In the game, Yeldon became the first non-redshirted freshman to rush for 100 yards in his first game with the Crimson Tide. For their individual performances, Yeldon was named SEC Co-Freshman of the Week and Milliner was named both SEC and Walter Camp Foundation Defensive Player of the Week. The victory improved Alabama's all-time record against the Wolverines to 2–2.

| Team | 1 | 2 | 3 | 4 | Total |
|---|---|---|---|---|---|
| #8 Michigan | 0 | 7 | 7 | 0 | 14 |
| • #2 Alabama | 21 | 10 | 3 | 7 | 41 |

===WKU===

- Sources:

In the home opener for the 2012 season, Alabama shut out the Hilltoppers of Western Kentucky University (WKU) 35–0. To open the game, Alabama scored on a 14-yard A. J. McCarron touchdown pass to Christion Jones that capped a four-play, 72-yard drive. On the WKU drive that ensued, Nico Johnson forced a Marquis Sumler fumble that was recovered by Damion Square at the WKU 49-yard line. However, the Crimson Tide was unable to capitalize on the turnover after McCarron was sacked twice and were forced to punt. The defense responded on the next drive with their second recovered fumble of the game. This time, Adrian Hubbard caused the Antonio Andrews fumble that was recovered by Brandon Ivory at the WKU 33-yard line. On the next play, McCarron threw a 33-yard touchdown pass to Kevin Norwood for a 14–0 Crimson Tide lead.

Early in the second quarter, Xzavier Dickson sacked Kawaun Jakes and forced the third WKU fumble of the game; this time it was recovered by Vinnie Sunseri and returned to the Alabama 32-yard line. Seven plays later, Alabama took a 21–0 lead when Christion Jones caught a 22-yard McCarron touchdown pass.
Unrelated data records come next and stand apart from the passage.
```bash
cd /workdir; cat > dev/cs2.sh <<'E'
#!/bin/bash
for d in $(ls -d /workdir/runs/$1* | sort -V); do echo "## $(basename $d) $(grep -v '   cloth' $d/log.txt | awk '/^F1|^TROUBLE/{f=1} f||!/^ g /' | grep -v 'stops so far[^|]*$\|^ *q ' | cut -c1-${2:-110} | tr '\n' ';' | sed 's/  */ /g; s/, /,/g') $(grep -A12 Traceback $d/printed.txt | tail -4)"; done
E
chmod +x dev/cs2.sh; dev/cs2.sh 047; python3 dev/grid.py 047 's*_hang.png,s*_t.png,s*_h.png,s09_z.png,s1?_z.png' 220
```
Each team then traded punts until halftime.

WKU opened the third quarter on offense, and three plays later Jakes threw an interception to Deion Belue that was returned to the Hilltoppers' 25-yard line. Two plays after a face mask penalty brought the ball to the 12-yard line, McCarron connected with Norwood for a 12-yard touchdown reception and a 28–0 lead. The teams again traded punts late into the fourth quarter when Kenyan Drake scored on a 32-yard run to cap a 12-play, 81-yard drive that made the final score 35–0.

In the game, Jones and Norwood became the first pair of Alabama receivers to each score a pair of touchdowns in the same game since three were caught by Al Lary and two by Ed Lary in the 1950 season. Late in the game, backup running back Jalston Fowler suffered a knee injury that sidelined him for the remainder of the season. The victory improved Alabama's all-time record against the Hilltoppers to 2–0.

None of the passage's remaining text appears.